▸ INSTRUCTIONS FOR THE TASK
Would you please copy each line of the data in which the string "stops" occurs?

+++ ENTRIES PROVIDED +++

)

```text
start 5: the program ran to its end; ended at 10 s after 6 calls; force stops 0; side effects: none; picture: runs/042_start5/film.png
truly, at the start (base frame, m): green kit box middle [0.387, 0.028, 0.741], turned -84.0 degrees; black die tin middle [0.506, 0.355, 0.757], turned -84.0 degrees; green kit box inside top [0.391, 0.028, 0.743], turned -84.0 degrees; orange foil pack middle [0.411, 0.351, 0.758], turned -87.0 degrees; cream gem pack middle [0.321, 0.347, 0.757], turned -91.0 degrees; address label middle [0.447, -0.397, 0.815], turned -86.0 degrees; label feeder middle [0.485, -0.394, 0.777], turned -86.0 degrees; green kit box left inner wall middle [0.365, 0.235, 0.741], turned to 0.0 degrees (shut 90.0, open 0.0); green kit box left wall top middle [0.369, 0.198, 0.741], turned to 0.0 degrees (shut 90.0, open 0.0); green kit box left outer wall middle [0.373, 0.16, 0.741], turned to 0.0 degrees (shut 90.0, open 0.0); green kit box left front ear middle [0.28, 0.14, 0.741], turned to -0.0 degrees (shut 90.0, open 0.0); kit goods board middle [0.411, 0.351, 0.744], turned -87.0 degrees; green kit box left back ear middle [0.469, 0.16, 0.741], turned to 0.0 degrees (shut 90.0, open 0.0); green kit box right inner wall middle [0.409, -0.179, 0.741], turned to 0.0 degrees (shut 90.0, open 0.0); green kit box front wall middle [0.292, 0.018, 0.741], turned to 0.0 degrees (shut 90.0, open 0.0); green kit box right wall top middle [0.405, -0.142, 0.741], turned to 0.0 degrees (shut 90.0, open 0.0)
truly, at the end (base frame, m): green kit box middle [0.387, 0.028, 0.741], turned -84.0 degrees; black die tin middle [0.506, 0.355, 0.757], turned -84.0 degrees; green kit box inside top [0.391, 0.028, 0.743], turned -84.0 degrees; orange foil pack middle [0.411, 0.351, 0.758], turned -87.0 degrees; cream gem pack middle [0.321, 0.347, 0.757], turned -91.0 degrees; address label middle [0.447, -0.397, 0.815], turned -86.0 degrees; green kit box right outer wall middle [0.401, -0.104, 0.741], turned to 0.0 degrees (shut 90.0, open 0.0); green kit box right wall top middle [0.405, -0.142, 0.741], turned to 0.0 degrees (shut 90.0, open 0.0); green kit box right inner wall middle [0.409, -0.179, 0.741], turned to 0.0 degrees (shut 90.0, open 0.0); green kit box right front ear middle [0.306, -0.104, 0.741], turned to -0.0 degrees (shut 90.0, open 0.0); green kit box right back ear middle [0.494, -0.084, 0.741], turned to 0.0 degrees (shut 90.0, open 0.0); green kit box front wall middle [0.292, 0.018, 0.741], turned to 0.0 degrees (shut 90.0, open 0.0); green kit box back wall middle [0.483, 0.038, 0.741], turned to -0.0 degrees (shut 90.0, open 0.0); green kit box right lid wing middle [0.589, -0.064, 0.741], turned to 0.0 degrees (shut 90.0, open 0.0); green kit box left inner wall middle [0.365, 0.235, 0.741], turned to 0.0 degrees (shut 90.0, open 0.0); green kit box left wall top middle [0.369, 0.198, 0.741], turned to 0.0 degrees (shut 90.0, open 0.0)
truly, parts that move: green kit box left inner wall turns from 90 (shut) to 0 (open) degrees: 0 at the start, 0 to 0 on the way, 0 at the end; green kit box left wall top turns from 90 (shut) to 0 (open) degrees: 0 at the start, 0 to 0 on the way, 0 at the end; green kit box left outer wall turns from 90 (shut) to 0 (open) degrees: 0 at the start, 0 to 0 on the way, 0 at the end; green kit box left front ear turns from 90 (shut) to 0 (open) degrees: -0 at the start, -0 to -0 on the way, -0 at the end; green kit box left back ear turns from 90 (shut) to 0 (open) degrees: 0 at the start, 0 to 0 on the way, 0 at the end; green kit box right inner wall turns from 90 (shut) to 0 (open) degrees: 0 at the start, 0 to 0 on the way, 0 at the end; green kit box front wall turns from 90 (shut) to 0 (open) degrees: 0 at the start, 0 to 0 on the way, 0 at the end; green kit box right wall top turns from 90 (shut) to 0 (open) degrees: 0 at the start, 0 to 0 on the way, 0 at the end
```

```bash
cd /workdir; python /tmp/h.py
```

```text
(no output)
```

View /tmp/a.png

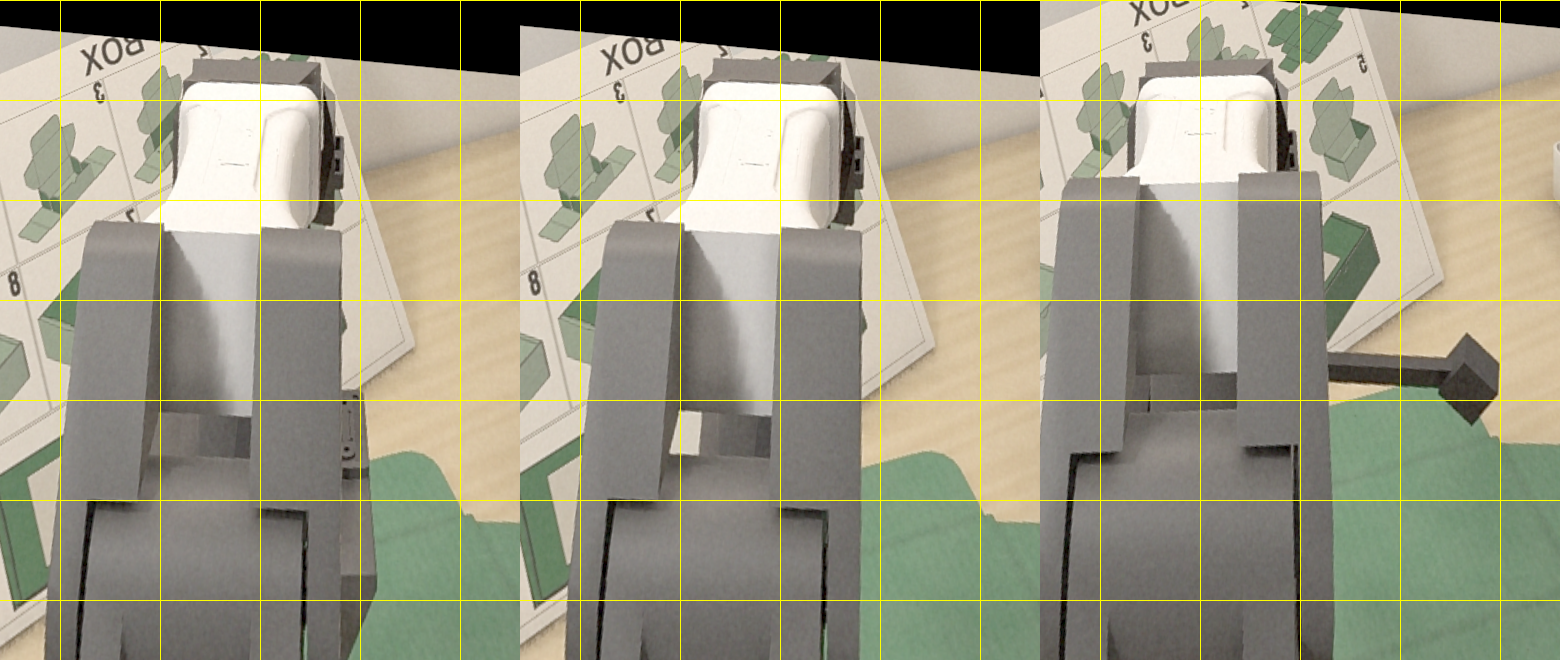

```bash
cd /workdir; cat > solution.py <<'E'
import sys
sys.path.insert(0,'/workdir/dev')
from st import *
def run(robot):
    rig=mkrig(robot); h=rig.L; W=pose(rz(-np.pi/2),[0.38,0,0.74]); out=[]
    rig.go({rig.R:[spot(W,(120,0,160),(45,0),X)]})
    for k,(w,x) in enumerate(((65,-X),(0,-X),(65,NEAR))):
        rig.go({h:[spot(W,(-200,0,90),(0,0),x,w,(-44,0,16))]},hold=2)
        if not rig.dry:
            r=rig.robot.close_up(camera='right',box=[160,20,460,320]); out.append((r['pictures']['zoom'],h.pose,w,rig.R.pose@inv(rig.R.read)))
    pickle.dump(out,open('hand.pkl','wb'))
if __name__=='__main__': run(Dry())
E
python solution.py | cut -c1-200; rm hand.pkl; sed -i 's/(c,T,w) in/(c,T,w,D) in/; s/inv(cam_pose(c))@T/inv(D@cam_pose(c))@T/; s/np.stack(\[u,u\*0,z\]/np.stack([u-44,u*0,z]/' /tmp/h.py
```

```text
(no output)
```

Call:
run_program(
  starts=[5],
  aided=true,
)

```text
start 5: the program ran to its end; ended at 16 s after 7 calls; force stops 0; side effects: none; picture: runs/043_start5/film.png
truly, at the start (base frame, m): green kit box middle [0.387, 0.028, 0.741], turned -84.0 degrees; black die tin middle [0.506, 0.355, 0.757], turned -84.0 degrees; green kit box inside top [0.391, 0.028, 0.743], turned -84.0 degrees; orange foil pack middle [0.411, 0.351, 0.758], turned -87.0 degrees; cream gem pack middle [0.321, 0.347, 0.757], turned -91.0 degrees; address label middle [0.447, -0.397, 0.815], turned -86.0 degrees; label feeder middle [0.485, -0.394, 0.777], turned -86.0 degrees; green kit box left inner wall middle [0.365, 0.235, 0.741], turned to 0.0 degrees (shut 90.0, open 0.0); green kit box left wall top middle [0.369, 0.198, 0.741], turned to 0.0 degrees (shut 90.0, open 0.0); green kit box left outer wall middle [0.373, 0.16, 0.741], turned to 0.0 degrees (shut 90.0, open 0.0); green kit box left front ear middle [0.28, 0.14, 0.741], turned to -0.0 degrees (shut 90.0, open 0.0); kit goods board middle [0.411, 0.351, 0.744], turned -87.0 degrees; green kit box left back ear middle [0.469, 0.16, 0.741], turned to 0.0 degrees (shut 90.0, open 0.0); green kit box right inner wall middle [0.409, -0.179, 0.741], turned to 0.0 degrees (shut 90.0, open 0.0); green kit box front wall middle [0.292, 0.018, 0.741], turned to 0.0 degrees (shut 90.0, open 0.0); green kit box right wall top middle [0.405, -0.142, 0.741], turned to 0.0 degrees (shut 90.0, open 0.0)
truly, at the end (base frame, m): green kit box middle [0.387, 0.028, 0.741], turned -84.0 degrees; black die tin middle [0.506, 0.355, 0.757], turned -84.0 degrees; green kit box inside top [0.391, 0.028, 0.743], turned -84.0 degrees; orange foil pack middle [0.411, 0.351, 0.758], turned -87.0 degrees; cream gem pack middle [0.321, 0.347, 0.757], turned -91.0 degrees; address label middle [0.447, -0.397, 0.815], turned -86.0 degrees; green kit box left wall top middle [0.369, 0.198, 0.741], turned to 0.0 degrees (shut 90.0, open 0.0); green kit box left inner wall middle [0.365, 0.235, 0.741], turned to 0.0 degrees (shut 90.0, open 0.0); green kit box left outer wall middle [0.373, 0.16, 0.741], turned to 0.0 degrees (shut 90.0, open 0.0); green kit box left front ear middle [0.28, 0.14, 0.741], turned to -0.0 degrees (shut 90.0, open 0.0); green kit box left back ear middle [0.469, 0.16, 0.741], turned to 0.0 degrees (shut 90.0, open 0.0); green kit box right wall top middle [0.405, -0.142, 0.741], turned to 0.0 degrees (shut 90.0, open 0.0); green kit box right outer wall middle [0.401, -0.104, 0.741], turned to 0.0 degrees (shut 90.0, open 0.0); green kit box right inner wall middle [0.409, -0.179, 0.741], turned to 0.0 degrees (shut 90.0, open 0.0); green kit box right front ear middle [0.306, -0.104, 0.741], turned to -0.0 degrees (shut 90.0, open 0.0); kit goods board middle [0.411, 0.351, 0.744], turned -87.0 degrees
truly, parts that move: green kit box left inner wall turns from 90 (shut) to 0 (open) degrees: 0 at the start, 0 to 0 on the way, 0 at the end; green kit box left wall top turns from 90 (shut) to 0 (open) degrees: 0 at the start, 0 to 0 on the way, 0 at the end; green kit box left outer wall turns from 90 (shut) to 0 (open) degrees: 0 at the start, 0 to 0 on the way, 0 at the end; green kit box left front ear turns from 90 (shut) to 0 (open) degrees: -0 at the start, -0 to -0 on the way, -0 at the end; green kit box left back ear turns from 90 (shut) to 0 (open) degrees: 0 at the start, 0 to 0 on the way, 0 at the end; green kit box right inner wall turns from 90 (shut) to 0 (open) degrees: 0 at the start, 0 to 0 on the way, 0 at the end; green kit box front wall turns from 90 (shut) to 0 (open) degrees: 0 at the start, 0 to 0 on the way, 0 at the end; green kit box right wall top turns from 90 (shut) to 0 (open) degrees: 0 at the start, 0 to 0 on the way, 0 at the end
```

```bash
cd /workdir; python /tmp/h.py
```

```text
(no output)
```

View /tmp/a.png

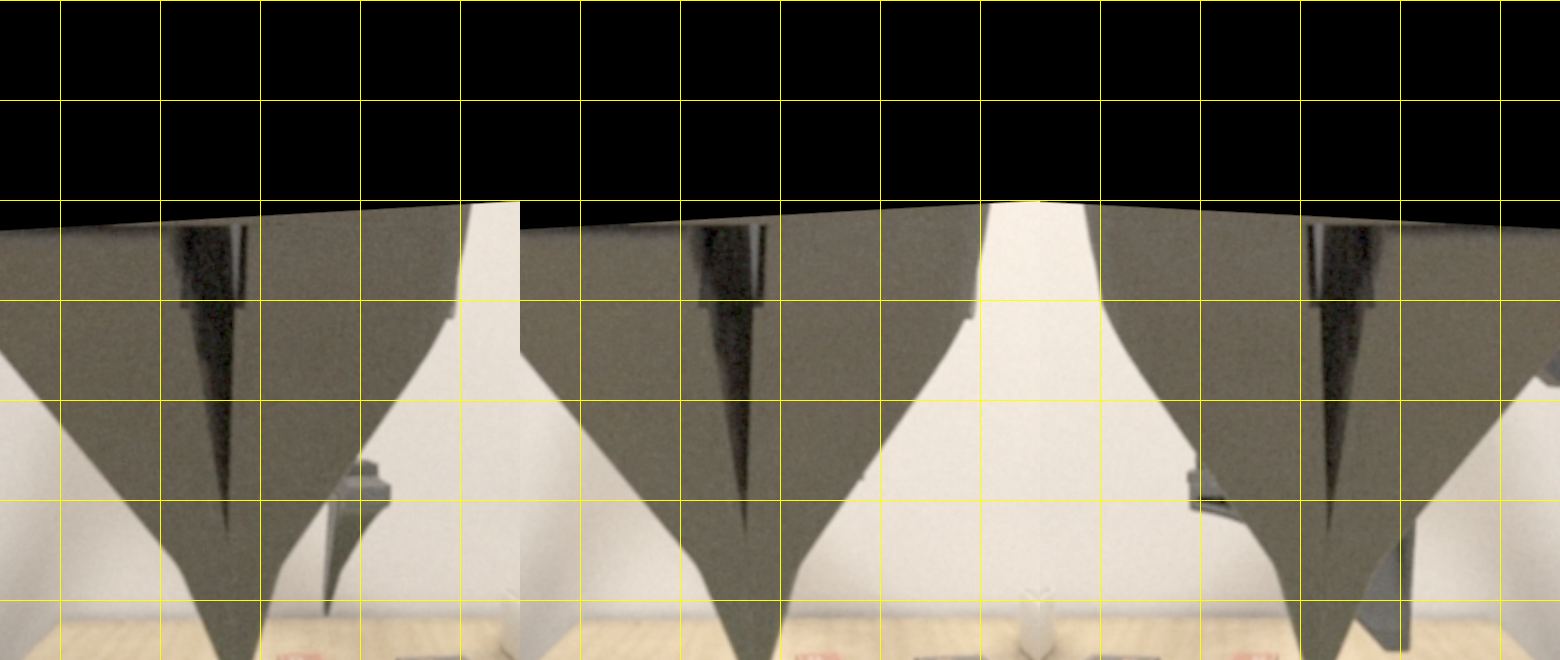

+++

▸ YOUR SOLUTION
start 5: the program ran to its end; ended at 10 s after 6 calls; force stops 0; side effects: none; picture: runs/042_start5/film.png
start 5: the program ran to its end; ended at 16 s after 7 calls; force stops 0; side effects: none; picture: runs/043_start5/film.png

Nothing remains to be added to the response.